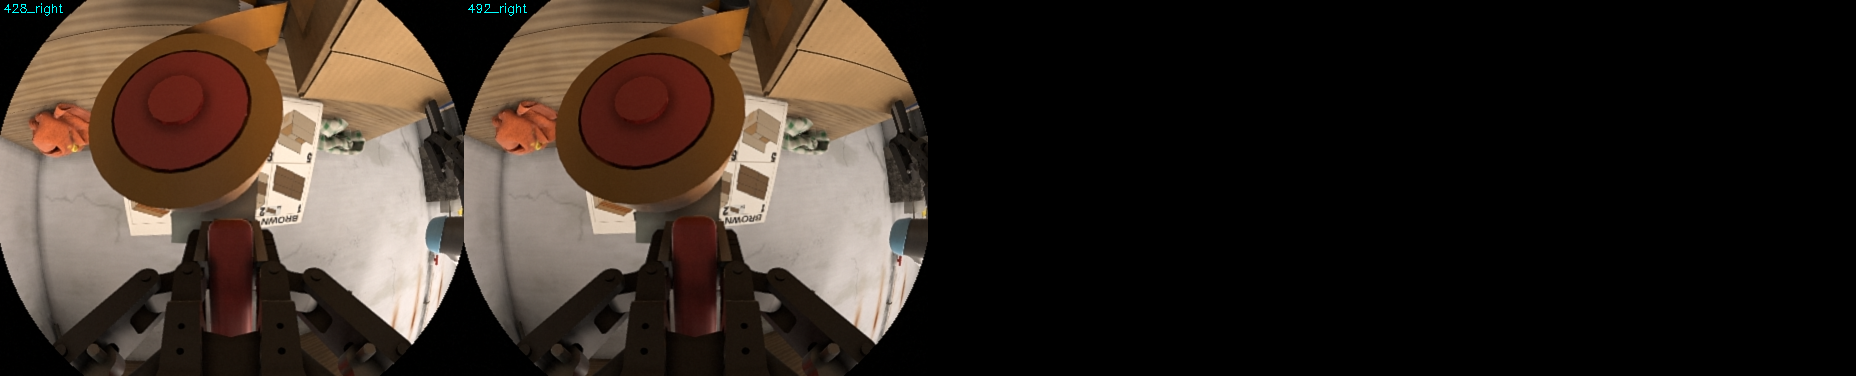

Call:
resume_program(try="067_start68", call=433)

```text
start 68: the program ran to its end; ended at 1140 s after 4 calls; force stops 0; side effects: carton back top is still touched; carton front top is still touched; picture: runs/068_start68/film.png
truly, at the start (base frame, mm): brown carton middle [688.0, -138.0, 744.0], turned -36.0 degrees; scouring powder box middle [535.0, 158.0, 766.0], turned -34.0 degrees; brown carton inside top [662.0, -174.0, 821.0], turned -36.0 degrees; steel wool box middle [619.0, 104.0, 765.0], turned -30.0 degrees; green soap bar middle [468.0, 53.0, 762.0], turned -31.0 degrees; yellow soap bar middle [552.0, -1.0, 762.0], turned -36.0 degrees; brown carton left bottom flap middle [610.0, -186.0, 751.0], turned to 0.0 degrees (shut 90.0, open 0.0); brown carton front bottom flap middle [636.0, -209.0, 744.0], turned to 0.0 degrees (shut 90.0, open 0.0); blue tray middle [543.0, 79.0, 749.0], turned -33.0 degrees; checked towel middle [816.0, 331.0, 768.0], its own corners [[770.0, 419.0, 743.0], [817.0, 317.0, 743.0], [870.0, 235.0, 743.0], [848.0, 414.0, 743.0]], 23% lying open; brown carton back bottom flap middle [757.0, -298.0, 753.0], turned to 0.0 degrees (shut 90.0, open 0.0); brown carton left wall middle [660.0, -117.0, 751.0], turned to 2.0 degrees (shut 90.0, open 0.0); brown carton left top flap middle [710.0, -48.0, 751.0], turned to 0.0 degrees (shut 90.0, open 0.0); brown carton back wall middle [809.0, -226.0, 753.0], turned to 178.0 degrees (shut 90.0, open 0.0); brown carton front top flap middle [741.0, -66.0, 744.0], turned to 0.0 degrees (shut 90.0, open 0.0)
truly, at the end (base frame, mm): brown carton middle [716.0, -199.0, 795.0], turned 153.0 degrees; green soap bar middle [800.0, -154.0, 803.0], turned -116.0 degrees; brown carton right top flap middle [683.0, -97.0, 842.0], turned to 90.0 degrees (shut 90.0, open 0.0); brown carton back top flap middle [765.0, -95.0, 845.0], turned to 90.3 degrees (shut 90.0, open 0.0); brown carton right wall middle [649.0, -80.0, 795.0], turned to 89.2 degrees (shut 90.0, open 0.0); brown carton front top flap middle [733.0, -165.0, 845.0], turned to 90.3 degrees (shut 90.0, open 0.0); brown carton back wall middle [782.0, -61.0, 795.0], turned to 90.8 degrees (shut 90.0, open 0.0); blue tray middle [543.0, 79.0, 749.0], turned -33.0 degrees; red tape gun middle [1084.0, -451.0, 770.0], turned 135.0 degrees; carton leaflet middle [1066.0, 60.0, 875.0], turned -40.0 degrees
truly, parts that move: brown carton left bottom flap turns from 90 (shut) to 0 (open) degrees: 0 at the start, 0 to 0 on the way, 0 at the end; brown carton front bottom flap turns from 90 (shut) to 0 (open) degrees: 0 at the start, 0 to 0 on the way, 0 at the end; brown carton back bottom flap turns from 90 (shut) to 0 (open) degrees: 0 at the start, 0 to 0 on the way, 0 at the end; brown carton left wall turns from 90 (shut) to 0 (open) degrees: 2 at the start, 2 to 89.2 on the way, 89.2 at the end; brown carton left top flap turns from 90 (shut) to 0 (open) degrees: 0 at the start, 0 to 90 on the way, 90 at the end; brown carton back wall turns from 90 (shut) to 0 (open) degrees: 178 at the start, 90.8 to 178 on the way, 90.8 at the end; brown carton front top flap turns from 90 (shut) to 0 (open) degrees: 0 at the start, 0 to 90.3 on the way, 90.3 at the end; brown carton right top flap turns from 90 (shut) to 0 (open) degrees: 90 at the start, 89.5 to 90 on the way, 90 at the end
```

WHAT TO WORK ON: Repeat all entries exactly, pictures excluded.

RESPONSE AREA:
Call:
resume_program(try="067_start68", call=433)

```text
start 68: the program ran to its end; ended at 1140 s after 4 calls; force stops 0; side effects: carton back top is still touched; carton front top is still touched; picture: runs/068_start68/film.png
truly, at the start (base frame, mm): brown carton middle [688.0, -138.0, 744.0], turned -36.0 degrees; scouring powder box middle [535.0, 158.0, 766.0], turned -34.0 degrees; brown carton inside top [662.0, -174.0, 821.0], turned -36.0 degrees; steel wool box middle [619.0, 104.0, 765.0], turned -30.0 degrees; green soap bar middle [468.0, 53.0, 762.0], turned -31.0 degrees; yellow soap bar middle [552.0, -1.0, 762.0], turned -36.0 degrees; brown carton left bottom flap middle [610.0, -186.0, 751.0], turned to 0.0 degrees (shut 90.0, open 0.0); brown carton front bottom flap middle [636.0, -209.0, 744.0], turned to 0.0 degrees (shut 90.0, open 0.0); blue tray middle [543.0, 79.0, 749.0], turned -33.0 degrees; checked towel middle [816.0, 331.0, 768.0], its own corners [[770.0, 419.0, 743.0], [817.0, 317.0, 743.0], [870.0, 235.0, 743.0], [848.0, 414.0, 743.0]], 23% lying open; brown carton back bottom flap middle [757.0, -298.0, 753.0], turned to 0.0 degrees (shut 90.0, open 0.0); brown carton left wall middle [660.0, -117.0, 751.0], turned to 2.0 degrees (shut 90.0, open 0.0); brown carton left top flap middle [710.0, -48.0, 751.0], turned to 0.0 degrees (shut 90.0, open 0.0); brown carton back wall middle [809.0, -226.0, 753.0], turned to 178.0 degrees (shut 90.0, open 0.0); brown carton front top flap middle [741.0, -66.0, 744.0], turned to 0.0 degrees (shut 90.0, open 0.0)
truly, at the end (base frame, mm): brown carton middle [716.0, -199.0, 795.0], turned 153.0 degrees; green soap bar middle [800.0, -154.0, 803.0], turned -116.0 degrees; brown carton right top flap middle [683.0, -97.0, 842.0], turned to 90.0 degrees (shut 90.0, open 0.0); brown carton back top flap middle [765.0, -95.0, 845.0], turned to 90.3 degrees (shut 90.0, open 0.0); brown carton right wall middle [649.0, -80.0, 795.0], turned to 89.2 degrees (shut 90.0, open 0.0); brown carton front top flap middle [733.0, -165.0, 845.0], turned to 90.3 degrees (shut 90.0, open 0.0); brown carton back wall middle [782.0, -61.0, 795.0], turned to 90.8 degrees (shut 90.0, open 0.0); blue tray middle [543.0, 79.0, 749.0], turned -33.0 degrees; red tape gun middle [1084.0, -451.0, 770.0], turned 135.0 degrees; carton leaflet middle [1066.0, 60.0, 875.0], turned -40.0 degrees
truly, parts that move: brown carton left bottom flap turns from 90 (shut) to 0 (open) degrees: 0 at the start, 0 to 0 on the way, 0 at the end; brown carton front bottom flap turns from 90 (shut) to 0 (open) degrees: 0 at the start, 0 to 0 on the way, 0 at the end; brown carton back bottom flap turns from 90 (shut) to 0 (open) degrees: 0 at the start, 0 to 0 on the way, 0 at the end; brown carton left wall turns from 90 (shut) to 0 (open) degrees: 2 at the start, 2 to 89.2 on the way, 89.2 at the end; brown carton left top flap turns from 90 (shut) to 0 (open) degrees: 0 at the start, 0 to 90 on the way, 90 at the end; brown carton back wall turns from 90 (shut) to 0 (open) degrees: 178 at the start, 90.8 to 178 on the way, 90.8 at the end; brown carton front top flap turns from 90 (shut) to 0 (open) degrees: 0 at the start, 0 to 90.3 on the way, 90.3 at the end; brown carton right top flap turns from 90 (shut) to 0 (open) degrees: 90 at the start, 89.5 to 90 on the way, 90 at the end
```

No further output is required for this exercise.